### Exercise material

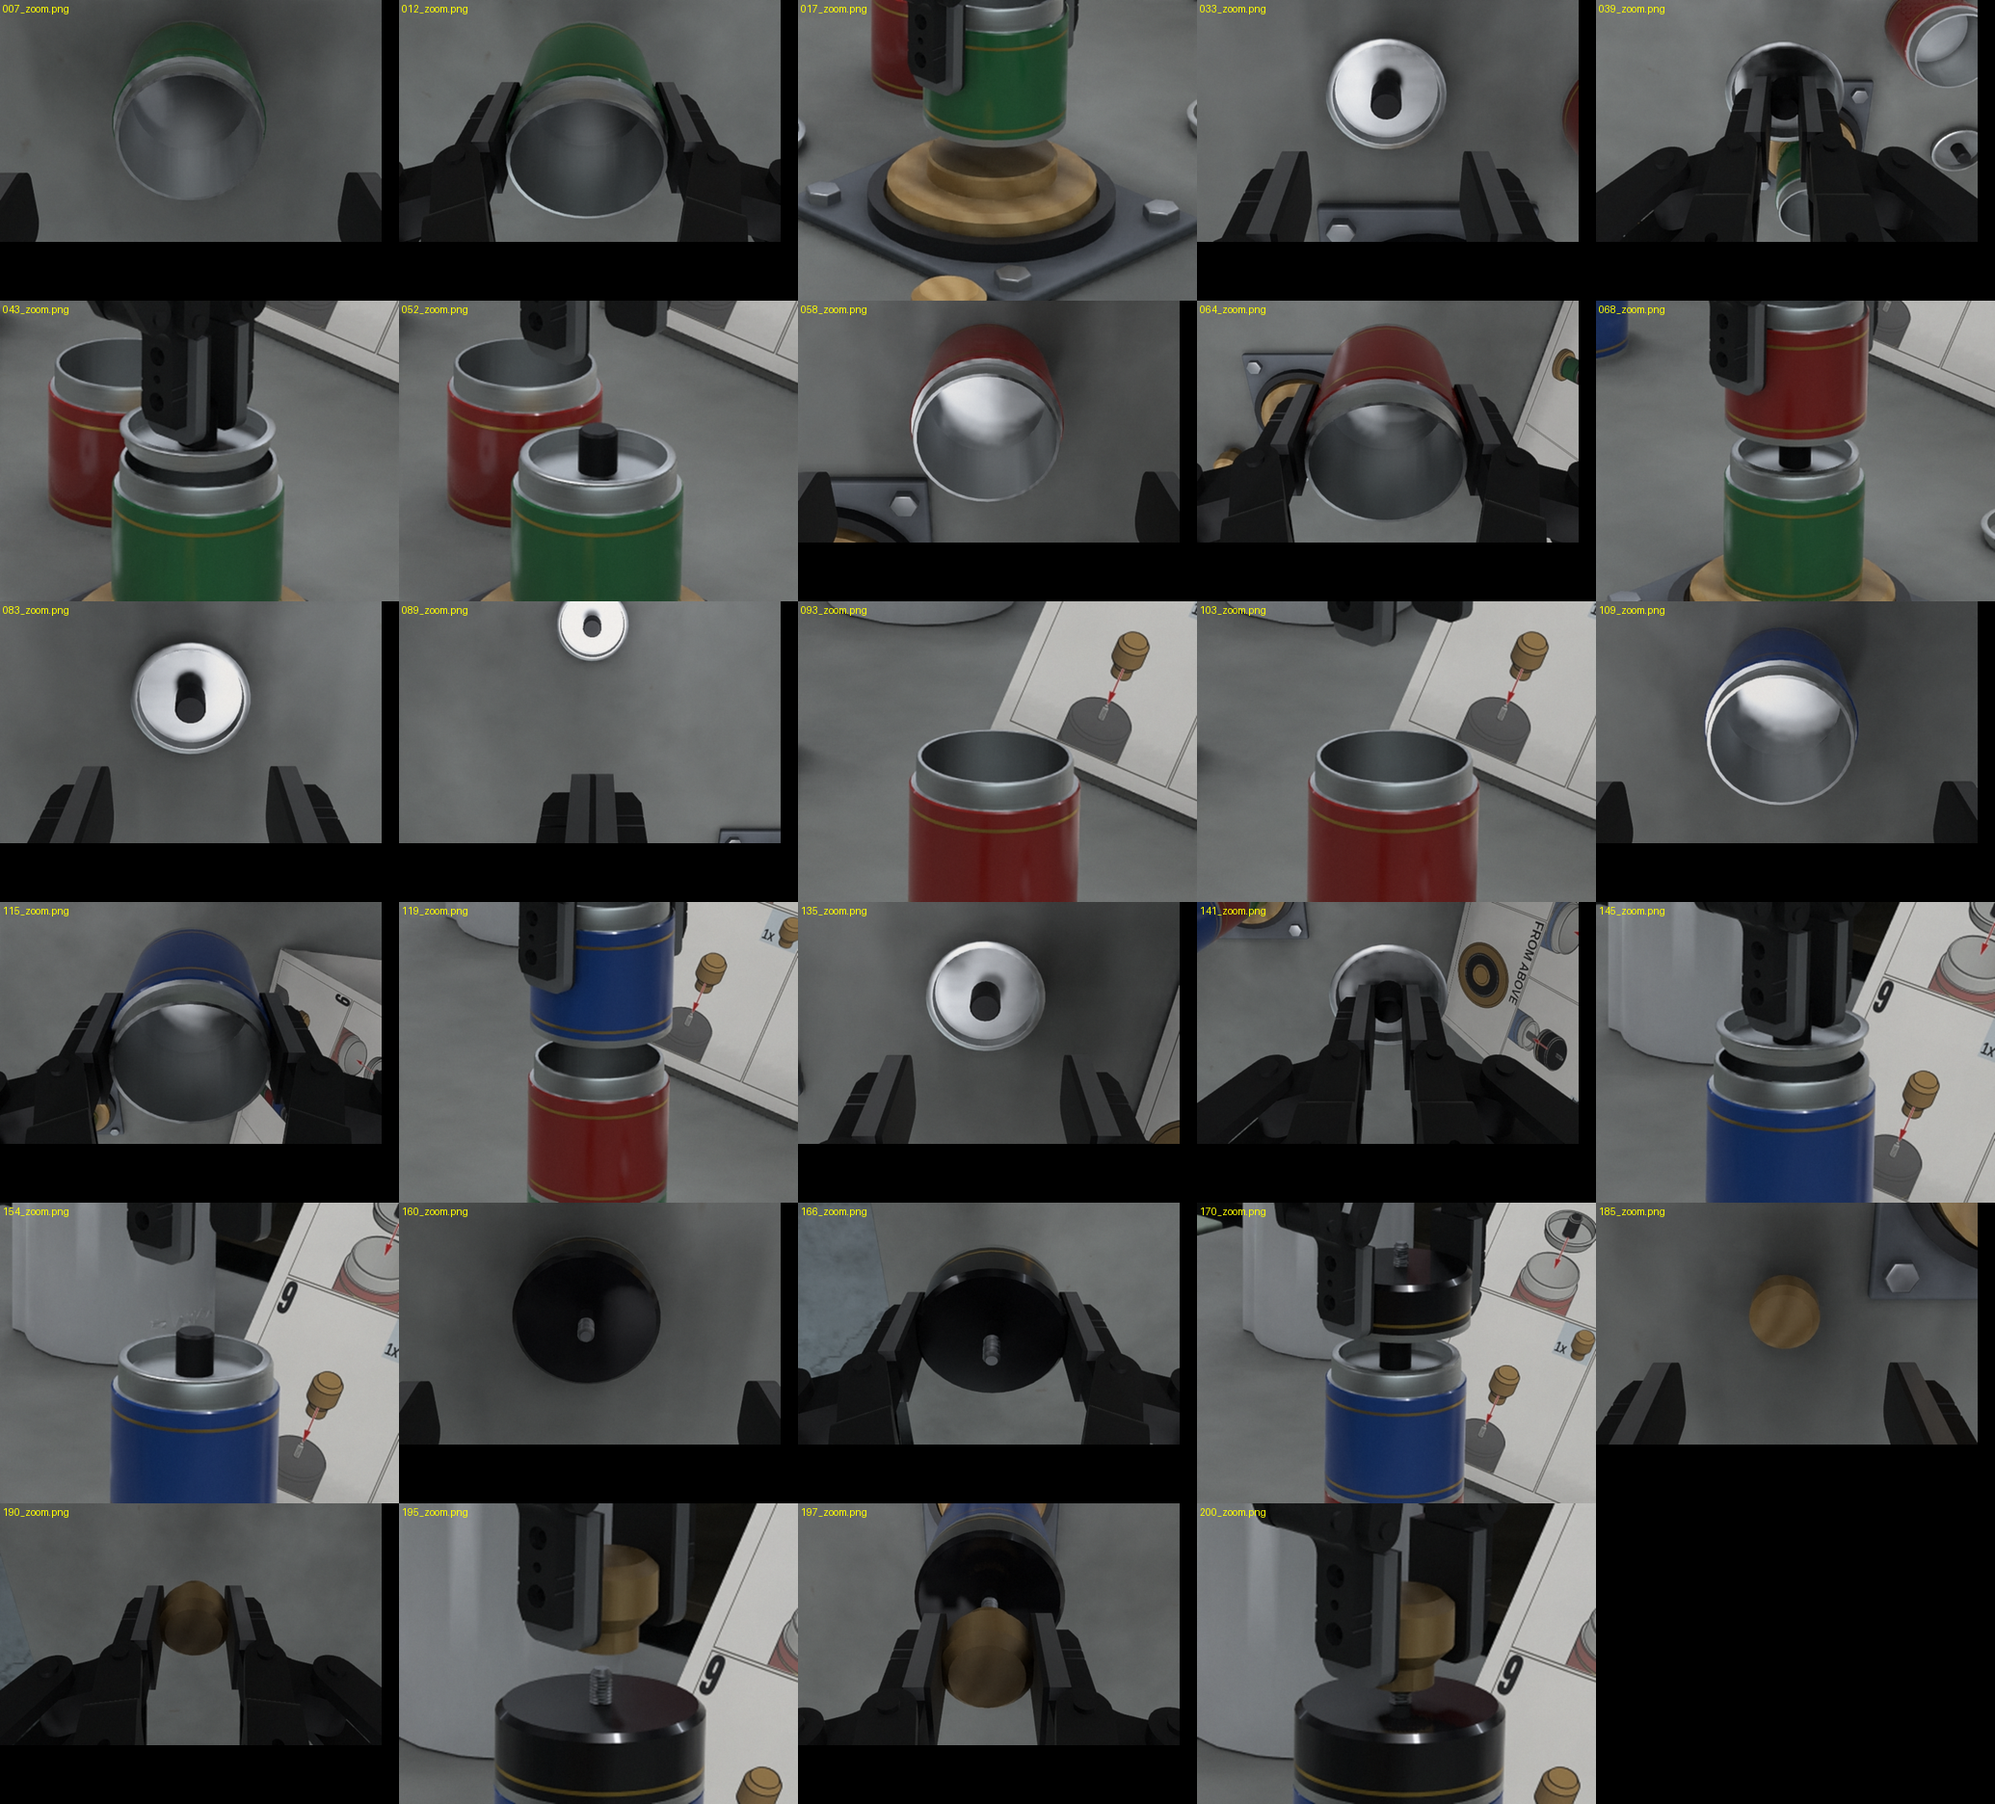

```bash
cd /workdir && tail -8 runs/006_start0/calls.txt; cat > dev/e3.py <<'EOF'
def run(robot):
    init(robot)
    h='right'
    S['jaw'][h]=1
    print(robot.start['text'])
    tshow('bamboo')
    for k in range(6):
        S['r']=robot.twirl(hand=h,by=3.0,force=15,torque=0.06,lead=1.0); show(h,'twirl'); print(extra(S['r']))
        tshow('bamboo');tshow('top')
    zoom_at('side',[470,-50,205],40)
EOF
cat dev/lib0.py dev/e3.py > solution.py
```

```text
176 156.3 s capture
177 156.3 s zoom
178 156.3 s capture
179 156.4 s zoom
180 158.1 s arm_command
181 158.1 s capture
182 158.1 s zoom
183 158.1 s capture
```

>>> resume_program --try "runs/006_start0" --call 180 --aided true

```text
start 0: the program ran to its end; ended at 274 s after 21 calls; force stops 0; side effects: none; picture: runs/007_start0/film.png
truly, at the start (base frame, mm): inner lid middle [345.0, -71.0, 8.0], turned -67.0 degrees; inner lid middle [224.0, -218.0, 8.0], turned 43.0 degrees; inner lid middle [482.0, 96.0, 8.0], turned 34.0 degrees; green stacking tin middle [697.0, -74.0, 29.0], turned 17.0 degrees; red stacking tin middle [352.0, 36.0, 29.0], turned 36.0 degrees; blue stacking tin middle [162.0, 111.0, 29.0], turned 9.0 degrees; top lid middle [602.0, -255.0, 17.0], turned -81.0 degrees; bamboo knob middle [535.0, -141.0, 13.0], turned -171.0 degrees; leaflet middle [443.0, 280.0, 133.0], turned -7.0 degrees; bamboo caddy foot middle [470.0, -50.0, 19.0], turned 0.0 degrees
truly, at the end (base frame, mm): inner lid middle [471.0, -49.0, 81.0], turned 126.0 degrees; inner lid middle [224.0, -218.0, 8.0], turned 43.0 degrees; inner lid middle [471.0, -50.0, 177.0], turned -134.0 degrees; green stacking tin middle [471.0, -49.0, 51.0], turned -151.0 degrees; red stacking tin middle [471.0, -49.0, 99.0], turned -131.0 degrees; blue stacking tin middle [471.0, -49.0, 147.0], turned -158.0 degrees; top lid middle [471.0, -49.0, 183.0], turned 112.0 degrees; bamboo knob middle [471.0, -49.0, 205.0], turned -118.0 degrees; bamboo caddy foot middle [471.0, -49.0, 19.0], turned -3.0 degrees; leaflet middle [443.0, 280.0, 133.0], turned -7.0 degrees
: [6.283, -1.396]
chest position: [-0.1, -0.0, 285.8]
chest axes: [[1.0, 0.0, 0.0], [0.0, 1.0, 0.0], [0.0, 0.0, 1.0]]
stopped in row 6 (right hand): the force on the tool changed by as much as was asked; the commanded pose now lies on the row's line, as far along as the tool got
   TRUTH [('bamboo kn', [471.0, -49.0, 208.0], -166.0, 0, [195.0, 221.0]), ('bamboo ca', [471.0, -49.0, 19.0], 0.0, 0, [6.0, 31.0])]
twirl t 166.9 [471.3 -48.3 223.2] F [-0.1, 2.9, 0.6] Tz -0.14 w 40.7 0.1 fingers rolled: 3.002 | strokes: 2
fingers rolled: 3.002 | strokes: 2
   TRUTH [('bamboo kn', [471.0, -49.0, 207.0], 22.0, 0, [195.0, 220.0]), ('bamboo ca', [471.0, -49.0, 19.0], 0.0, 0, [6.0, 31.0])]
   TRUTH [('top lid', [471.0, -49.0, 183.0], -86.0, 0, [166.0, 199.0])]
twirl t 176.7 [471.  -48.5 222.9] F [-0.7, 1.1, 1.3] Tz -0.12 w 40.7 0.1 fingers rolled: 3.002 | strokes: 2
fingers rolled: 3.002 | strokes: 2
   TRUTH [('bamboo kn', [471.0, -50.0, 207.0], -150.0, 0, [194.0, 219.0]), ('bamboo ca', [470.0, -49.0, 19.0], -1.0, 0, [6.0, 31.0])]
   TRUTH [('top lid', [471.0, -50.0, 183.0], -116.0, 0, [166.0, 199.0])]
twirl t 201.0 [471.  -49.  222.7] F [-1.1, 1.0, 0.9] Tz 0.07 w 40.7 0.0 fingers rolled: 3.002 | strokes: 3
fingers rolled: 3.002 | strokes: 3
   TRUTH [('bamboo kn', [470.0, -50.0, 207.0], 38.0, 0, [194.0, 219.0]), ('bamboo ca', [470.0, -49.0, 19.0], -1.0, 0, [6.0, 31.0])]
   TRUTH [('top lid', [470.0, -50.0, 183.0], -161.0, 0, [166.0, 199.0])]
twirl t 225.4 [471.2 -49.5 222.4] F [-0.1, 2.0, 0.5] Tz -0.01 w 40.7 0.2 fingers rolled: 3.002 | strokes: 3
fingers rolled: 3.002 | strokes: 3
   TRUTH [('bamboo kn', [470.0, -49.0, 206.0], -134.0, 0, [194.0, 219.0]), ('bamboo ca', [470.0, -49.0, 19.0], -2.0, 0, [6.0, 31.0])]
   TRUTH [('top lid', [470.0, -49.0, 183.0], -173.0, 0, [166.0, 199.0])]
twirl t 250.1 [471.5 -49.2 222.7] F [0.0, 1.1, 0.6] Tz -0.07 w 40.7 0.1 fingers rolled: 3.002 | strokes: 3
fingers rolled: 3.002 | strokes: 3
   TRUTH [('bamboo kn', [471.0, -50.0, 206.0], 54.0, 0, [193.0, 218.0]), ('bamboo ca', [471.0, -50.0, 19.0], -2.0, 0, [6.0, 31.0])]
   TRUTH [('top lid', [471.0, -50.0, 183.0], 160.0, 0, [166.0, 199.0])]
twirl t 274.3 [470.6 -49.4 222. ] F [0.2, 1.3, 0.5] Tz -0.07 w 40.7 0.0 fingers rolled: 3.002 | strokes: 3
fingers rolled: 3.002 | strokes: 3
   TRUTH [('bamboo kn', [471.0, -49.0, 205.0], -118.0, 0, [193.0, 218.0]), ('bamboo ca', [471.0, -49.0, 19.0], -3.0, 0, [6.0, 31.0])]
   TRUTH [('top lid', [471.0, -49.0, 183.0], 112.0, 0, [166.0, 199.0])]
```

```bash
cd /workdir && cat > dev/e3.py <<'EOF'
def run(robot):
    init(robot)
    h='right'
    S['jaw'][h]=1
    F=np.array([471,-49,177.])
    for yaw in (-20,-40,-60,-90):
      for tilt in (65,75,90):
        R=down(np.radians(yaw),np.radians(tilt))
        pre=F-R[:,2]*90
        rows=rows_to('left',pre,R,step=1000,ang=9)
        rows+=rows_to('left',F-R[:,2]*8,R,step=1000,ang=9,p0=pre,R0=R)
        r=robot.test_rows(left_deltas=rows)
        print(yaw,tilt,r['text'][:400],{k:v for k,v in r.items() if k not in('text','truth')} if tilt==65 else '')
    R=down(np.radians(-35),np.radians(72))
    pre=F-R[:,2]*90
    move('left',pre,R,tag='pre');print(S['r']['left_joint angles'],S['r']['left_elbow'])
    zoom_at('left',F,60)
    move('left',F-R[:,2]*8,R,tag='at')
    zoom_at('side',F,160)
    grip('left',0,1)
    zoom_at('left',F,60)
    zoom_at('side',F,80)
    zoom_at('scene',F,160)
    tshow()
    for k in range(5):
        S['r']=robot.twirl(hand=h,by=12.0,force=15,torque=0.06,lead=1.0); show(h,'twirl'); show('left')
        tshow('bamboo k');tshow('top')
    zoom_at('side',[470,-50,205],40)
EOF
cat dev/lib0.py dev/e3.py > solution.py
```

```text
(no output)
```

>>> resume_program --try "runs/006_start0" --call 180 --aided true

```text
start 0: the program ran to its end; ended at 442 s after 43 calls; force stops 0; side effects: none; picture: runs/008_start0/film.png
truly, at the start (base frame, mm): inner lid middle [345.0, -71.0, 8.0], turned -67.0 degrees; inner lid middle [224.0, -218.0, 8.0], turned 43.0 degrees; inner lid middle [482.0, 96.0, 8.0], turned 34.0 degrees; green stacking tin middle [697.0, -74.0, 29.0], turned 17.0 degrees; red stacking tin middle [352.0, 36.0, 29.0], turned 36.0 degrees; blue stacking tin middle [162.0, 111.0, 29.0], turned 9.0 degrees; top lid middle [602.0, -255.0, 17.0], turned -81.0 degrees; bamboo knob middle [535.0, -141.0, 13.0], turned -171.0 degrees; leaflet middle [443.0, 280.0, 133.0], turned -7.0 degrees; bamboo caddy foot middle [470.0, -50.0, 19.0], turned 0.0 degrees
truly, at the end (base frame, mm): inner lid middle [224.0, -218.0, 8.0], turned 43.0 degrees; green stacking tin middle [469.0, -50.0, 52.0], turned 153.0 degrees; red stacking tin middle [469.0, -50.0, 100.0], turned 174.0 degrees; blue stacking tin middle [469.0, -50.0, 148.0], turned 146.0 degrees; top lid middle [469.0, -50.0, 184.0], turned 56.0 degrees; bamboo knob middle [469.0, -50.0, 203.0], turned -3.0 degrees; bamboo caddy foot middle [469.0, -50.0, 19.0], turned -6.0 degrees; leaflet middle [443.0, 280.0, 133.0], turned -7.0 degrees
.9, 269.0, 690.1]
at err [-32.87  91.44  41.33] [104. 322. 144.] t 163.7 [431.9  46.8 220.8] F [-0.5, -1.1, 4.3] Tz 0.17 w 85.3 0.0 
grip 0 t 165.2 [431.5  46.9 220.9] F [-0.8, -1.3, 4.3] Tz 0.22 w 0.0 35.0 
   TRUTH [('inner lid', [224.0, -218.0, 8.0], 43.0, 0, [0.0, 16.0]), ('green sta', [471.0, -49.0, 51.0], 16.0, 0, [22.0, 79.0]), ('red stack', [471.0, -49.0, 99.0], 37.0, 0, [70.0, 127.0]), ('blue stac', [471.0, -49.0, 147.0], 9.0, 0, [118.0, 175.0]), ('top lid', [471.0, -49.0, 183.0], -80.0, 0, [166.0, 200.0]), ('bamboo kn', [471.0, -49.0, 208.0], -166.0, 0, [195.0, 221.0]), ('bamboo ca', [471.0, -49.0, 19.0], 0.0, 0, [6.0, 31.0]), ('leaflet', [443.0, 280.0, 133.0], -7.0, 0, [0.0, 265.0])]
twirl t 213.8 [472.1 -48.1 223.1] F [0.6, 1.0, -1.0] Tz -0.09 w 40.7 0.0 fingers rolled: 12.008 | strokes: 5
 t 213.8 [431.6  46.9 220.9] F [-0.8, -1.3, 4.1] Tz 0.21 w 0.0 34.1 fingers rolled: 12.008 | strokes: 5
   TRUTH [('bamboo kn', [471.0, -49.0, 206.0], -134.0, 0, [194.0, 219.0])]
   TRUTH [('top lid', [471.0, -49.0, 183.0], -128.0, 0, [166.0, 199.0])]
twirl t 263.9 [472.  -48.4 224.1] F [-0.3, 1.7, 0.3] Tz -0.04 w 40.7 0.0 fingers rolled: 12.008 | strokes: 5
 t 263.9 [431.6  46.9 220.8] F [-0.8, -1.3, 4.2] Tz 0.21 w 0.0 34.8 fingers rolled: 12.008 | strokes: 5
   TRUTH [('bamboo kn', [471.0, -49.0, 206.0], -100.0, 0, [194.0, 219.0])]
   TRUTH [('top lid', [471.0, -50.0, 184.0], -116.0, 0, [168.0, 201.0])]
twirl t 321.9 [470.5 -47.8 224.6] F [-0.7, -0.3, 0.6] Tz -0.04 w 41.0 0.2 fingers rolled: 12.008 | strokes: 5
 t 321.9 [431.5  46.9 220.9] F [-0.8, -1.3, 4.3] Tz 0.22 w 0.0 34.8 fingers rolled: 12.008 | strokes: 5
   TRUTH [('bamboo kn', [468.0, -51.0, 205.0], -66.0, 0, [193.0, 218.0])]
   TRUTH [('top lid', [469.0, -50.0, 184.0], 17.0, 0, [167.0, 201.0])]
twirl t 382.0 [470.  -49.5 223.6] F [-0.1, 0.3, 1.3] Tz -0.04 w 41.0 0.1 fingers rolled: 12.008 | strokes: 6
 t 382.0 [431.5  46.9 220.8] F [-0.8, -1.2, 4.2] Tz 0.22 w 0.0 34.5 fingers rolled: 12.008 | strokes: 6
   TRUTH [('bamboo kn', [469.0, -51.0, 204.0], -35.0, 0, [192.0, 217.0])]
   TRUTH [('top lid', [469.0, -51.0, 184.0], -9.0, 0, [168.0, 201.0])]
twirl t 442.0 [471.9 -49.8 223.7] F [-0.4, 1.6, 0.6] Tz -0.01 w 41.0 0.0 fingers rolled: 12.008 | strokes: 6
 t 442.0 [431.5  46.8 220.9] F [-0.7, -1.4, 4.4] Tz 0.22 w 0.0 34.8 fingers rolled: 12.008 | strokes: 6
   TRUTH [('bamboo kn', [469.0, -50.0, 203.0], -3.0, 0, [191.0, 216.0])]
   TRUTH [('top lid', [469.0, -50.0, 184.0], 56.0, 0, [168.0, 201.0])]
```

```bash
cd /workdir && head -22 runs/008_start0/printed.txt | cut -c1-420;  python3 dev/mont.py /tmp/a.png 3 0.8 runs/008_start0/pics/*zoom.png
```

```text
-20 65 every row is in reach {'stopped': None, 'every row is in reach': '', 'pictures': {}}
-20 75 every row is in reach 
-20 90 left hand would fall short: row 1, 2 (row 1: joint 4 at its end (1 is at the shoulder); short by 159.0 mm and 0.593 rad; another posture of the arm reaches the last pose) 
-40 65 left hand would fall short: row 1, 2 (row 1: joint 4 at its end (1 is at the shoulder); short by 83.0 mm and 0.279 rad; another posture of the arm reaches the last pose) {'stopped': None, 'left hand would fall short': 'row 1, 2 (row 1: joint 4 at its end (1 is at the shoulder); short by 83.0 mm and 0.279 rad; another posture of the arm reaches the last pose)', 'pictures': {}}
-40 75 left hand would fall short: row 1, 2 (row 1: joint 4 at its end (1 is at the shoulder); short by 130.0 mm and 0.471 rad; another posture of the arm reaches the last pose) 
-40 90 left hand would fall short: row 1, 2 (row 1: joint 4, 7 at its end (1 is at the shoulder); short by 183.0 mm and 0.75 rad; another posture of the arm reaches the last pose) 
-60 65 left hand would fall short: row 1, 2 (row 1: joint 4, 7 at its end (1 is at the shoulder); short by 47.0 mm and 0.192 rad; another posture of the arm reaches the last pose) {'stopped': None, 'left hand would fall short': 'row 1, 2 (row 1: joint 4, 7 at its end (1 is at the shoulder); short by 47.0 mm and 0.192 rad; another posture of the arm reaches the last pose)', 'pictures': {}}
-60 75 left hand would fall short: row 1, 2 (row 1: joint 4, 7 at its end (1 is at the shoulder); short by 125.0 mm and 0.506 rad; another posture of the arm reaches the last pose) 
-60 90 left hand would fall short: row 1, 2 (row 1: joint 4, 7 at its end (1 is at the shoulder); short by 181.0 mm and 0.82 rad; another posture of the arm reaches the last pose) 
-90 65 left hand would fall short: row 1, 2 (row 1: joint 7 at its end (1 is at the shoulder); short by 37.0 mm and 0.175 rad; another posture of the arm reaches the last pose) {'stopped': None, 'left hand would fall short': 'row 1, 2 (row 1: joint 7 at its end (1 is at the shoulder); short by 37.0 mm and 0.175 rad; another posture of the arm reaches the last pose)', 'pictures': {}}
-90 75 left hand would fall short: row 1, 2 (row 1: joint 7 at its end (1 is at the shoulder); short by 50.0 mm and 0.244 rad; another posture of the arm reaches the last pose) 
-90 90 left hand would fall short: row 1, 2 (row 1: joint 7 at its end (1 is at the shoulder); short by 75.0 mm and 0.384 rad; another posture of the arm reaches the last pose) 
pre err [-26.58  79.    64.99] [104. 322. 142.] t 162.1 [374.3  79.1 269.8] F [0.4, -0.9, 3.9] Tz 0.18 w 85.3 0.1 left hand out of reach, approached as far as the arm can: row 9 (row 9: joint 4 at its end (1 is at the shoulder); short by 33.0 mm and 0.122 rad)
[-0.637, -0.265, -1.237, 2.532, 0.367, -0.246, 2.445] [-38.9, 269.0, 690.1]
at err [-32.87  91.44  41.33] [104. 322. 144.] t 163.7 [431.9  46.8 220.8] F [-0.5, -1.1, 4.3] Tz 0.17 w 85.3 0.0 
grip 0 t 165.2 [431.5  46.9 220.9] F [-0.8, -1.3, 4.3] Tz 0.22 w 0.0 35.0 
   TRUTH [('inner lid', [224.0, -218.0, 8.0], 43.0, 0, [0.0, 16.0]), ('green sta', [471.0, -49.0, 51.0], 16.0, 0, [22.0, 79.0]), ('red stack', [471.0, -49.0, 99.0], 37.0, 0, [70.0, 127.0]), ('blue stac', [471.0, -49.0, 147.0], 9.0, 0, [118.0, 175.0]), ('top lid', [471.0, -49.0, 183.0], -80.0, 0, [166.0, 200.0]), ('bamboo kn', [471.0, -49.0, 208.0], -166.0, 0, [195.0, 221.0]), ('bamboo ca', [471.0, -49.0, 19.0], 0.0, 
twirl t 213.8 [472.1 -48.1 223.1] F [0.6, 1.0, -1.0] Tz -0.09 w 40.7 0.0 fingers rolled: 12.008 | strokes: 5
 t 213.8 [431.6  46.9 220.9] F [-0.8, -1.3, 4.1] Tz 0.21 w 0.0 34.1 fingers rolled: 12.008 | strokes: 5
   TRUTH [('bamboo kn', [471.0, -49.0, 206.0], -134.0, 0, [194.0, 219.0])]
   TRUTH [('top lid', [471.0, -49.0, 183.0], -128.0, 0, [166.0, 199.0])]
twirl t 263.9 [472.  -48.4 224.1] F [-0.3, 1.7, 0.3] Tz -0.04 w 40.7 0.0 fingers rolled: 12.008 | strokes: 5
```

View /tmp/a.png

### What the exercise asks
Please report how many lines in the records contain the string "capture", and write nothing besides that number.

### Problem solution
4